Xi Jinping e Li Keqiang presiedono il XII Congresso del Partito comunista cinese (foto LaPresse)

Il modello cinese è in crisi, solo una cosa può salvarlo: più libertà

Eugenio Cau
"Se Pechino non cambierà corso in maniera radicale le riforme sono già spacciate". Intervista a David Shambaugh, professore di Scienza politica alla George Washington University e tra i più importanti sinologi del mondo

Roma. Che nel modello Cina – in quel mix di libero mercato e autoritarismo politico che ha spinto l’economia cinese a vette inattese – si stiano aprendo delle crepe sempre più vistose è risaputo da tempo. La crisi finanziaria della scorsa estate ha scosso la fiducia dei mercati. Nei prossimi tre anni, ha scritto Reuters, in Cina saranno licenziate oltre 6 milioni di persone dalle fabbriche in crisi da sovrapproduzione e dalle aree minerarie in disarmo. Questo mese, il premier Li Keqiang ha detto che i tempi più duri devono ancora venire. Il paese è nel mezzo di una gigantesca transizione, che dovrebbe trasformarlo dal più grande esportatore del mondo a un’economia matura basata sui consumi interni.

 

Da questa transizione dipende anche gran parte del destino dell’economia mondiale, ma secondo David Shambaugh, professore di Scienza politica alla George Washington University e tra i più importanti sinologi del mondo, se Pechino non cambierà corso in maniera radicale le riforme sono già spacciate.
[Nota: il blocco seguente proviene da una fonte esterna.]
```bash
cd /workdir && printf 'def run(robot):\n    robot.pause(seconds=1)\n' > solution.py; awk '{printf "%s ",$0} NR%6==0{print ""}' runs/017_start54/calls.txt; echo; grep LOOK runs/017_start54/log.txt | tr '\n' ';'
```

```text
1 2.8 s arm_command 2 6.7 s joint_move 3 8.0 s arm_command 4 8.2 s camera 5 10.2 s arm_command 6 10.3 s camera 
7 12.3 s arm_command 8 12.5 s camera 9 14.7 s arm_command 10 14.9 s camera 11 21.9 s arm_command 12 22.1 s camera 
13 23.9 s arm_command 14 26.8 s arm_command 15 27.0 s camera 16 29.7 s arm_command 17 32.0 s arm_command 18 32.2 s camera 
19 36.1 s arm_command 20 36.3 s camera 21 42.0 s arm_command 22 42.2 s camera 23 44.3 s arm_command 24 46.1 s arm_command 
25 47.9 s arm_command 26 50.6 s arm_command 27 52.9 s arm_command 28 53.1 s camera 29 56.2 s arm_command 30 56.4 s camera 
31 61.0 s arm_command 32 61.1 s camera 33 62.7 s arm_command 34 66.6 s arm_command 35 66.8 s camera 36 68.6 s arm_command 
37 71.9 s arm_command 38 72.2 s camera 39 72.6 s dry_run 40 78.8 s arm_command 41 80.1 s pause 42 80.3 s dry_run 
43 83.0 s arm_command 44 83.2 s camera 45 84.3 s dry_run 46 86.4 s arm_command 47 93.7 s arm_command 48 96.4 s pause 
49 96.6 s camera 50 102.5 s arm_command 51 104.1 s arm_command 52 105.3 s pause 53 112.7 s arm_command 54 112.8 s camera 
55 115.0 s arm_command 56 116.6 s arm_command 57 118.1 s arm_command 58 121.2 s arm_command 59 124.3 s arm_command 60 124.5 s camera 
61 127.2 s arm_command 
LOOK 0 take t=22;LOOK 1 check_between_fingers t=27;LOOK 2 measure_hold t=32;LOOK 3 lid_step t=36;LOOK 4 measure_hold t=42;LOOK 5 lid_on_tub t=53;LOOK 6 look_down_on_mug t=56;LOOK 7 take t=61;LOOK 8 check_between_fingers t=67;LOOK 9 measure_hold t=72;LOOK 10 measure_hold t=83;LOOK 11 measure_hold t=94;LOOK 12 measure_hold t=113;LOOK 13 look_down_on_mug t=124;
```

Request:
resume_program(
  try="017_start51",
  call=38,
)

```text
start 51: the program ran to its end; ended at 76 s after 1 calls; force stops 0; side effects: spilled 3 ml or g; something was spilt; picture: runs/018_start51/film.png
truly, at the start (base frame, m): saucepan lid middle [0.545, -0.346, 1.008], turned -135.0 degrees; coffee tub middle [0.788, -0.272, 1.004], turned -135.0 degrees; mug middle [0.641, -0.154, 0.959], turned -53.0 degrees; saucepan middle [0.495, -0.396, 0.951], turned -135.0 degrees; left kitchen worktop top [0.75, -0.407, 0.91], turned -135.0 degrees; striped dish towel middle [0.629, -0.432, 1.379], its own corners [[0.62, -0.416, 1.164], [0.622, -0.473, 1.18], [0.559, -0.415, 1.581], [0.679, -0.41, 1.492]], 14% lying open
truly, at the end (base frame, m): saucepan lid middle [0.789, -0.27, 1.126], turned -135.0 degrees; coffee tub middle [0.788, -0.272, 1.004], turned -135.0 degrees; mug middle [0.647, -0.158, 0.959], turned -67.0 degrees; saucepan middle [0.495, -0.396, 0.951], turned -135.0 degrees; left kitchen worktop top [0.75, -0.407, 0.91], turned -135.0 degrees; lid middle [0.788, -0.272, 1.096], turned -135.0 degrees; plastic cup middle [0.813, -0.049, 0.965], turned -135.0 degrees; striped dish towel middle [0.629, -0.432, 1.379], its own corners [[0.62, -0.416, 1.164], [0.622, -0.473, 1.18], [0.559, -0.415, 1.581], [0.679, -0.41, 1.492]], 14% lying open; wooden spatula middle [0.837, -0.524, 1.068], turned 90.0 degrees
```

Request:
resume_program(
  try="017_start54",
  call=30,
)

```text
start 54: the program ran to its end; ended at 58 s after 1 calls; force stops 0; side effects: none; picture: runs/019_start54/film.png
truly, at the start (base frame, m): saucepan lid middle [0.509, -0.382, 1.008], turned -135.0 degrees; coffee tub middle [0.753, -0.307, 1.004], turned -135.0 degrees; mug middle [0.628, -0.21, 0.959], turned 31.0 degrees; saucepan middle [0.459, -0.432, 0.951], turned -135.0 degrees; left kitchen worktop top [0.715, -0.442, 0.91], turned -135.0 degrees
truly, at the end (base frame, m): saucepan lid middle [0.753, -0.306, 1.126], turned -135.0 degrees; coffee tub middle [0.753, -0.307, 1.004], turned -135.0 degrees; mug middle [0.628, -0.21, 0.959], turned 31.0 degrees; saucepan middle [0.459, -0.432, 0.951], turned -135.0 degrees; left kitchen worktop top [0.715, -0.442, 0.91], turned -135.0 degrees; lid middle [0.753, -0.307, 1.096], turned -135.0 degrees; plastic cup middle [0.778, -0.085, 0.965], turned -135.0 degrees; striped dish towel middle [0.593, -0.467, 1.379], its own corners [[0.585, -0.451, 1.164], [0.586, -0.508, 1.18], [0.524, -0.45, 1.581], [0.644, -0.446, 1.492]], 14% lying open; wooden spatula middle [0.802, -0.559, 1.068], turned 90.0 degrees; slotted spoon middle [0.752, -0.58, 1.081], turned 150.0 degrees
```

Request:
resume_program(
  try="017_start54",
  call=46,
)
Non è un problema di qualità dei provvedimenti economici. Secondo Shambaugh, infatti, è l’autoritarismo politico del regime cinese il limite invalicabile allo sviluppo economico. Shambaugh ha pubblicato da poco per i tipi della casa editrice Polity un pamphlet intitolato “China’s Future”, in cui considera tutte le sfide che attendono la Cina notando un problema fondamentale: senza libertà non c’è sviluppo economico. “C’è un collegamento chiaro tra la liberalizzazione politica, la democratizzazione e un’economia che passa da uno stato di industrializzazione recente a quello di economia pienamente sviluppata e moderna”, ha detto Shambaugh in una conversazione con il Foglio. “Il modello politico autoritario della Cina è stato adatto allo sviluppo economico finora, ma non lo sarà nel futuro. Se il sistema non si liberalizza bloccherà lo sviluppo economico futuro della Cina”. La liberalizzazione politica, secondo Shambaugh, non è una conseguenza della crescita economica, ma un suo facilitatore, e nella storia nessuna economia al livello di sviluppo della Cina è riuscita a fare il passo successivo e trasformarsi in un’economia moderna senza una qualche forma di democratizzazione. La Cina è entrata in quella che viene definita la “middle income trap”, in cui l’economia non può più disporre di infinita manodopera a basso costo e per svilupparsi deve fare affidamento su innovazione, educazione di alto livello, inventiva – elementi che solo con un certo grado di liberalizzazione politica possono prosperare. Peccato però che la leadership comunista sembri pensare l’esatto contrario. Sotto Xi Jinping, ha scritto Shambaugh, la Cina è passata da una forma di autoritarismo “soft” negli anni Duemila a un autoritarismo “hard”, e le cronache recenti lo dimostrano. Negli ultimi giorni è iniziata una grande operazione di repressione dopo che su un sito di news vicino al governo è stata pubblicata, e subito eliminata, una lettera di alcuni “membri fedeli del Partito comunista” che chiedevano le dimissioni di Xi Jinping.

 

Negli stessi giorni alcuni esponenti del mondo dei media e del business hanno iniziato a protestare pubblicamente contro la censura e la repressione sempre più asfissianti. Le turbolenze economiche potrebbero aumentare la tentazione del regime di ricorrere alla repressione, ma ormai, dice Shambaugh, “il genio è uscito dalla lampada”, e sarà impossibile ricacciarlo dentro. La leadership cinese ha così davanti a sé diverse strade. Mantenere il suo autoritarismo “hard”, sterzare verso il “neototalitarismo” dell’epoca di Mao, oppure iniziare un processo di liberalizzazione politica e trasformarsi in una “semi democrazia”. Per Shambaugh, il modello di una Cina di successo è l’efficiente tecnocrazia di Singapore. “E’ un modello applicabile”, dice, “se il Partito comunista cinese è pronto a tollerare una sfera pubblica e una società civile robuste, accettare altri partiti politici in un processo competitivo, creare un vero Parlamento e applicare la legge”. Ma a leggere “China’s Future”, Shambaugh non sembra affatto ottimista.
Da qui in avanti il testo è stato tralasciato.